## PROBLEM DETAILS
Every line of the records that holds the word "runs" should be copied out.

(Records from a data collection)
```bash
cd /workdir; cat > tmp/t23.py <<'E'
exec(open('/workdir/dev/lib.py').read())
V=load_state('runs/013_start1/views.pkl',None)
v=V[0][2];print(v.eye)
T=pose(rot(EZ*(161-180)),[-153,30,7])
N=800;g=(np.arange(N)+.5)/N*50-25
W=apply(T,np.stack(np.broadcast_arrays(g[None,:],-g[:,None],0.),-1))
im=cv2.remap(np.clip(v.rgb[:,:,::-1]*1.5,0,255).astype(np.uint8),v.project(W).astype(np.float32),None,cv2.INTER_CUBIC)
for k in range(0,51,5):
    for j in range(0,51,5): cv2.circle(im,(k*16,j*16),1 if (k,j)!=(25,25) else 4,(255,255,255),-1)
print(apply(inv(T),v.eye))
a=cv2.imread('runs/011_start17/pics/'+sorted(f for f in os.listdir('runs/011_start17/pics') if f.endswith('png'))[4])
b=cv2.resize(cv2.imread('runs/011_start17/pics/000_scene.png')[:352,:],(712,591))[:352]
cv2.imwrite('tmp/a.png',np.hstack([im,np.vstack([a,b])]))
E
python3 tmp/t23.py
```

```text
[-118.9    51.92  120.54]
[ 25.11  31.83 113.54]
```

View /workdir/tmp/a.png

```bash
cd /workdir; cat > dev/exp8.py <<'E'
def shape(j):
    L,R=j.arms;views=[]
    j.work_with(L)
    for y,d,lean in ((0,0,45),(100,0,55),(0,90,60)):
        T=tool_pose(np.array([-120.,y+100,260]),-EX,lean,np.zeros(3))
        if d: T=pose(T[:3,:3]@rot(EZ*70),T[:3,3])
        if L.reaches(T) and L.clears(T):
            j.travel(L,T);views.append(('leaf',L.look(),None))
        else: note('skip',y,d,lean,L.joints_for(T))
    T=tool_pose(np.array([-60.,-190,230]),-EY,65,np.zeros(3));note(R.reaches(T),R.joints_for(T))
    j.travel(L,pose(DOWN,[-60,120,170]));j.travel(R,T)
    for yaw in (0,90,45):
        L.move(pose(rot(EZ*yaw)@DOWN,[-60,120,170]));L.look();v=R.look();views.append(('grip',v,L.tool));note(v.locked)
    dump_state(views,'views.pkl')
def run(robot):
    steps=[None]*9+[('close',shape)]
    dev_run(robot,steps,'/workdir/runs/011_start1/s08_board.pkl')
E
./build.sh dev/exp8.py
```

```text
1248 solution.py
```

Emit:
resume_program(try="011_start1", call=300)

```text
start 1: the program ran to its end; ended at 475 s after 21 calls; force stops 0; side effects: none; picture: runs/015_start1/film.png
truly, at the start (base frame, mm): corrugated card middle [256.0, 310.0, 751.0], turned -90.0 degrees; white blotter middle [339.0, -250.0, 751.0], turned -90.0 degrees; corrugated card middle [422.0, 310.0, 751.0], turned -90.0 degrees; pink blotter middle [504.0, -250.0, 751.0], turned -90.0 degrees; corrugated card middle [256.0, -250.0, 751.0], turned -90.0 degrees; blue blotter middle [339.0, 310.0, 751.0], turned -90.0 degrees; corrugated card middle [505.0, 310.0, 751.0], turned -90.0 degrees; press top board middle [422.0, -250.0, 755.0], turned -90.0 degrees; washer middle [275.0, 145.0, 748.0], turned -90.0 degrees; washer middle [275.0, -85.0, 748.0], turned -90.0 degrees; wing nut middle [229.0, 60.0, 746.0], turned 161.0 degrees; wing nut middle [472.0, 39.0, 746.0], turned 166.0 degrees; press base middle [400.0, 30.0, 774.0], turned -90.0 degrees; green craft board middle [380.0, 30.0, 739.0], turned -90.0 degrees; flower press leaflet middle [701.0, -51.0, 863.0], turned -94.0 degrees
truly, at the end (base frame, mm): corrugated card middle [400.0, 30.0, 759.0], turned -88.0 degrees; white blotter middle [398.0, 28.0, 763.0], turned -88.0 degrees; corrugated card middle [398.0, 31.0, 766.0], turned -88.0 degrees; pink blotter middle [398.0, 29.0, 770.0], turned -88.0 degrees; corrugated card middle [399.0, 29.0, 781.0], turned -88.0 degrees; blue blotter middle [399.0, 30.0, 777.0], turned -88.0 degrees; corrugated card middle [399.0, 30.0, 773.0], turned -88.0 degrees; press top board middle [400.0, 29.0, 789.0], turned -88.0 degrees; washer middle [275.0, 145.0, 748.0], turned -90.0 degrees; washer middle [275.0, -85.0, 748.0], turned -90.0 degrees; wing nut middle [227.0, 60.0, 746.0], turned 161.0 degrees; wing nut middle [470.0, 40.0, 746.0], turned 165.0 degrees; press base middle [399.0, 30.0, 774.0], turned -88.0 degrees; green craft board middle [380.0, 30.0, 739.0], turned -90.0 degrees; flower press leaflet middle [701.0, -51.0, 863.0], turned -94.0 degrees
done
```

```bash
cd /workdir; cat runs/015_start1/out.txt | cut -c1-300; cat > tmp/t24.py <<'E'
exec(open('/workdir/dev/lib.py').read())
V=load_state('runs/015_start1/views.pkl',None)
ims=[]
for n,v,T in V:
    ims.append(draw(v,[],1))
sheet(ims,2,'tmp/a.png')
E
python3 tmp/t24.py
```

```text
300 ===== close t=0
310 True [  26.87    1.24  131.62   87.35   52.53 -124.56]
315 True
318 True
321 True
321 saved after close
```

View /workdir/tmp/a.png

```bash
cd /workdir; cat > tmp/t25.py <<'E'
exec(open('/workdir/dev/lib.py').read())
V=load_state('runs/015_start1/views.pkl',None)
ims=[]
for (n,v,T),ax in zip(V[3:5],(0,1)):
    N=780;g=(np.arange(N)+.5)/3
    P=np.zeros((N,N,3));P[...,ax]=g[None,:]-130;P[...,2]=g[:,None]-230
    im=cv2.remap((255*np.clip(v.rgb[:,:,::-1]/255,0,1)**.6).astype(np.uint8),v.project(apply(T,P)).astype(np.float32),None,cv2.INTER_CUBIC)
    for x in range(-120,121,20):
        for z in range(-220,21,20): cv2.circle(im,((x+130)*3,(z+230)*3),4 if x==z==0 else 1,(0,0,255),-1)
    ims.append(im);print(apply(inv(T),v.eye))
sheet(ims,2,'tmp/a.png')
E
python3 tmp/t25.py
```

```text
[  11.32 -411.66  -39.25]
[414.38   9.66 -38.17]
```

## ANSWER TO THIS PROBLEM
V=load_state('runs/013_start1/views.pkl',None)
a=cv2.imread('runs/011_start17/pics/'+sorted(f for f in os.listdir('runs/011_start17/pics') if f.endswith('png'))[4])
b=cv2.resize(cv2.imread('runs/011_start17/pics/000_scene.png')[:352,:],(712,591))[:352]
    dev_run(robot,steps,'/workdir/runs/011_start1/s08_board.pkl')
start 1: the program ran to its end; ended at 475 s after 21 calls; force stops 0; side effects: none; picture: runs/015_start1/film.png
cd /workdir; cat runs/015_start1/out.txt | cut -c1-300; cat > tmp/t24.py <<'E'
V=load_state('runs/015_start1/views.pkl',None)
V=load_state('runs/015_start1/views.pkl',None)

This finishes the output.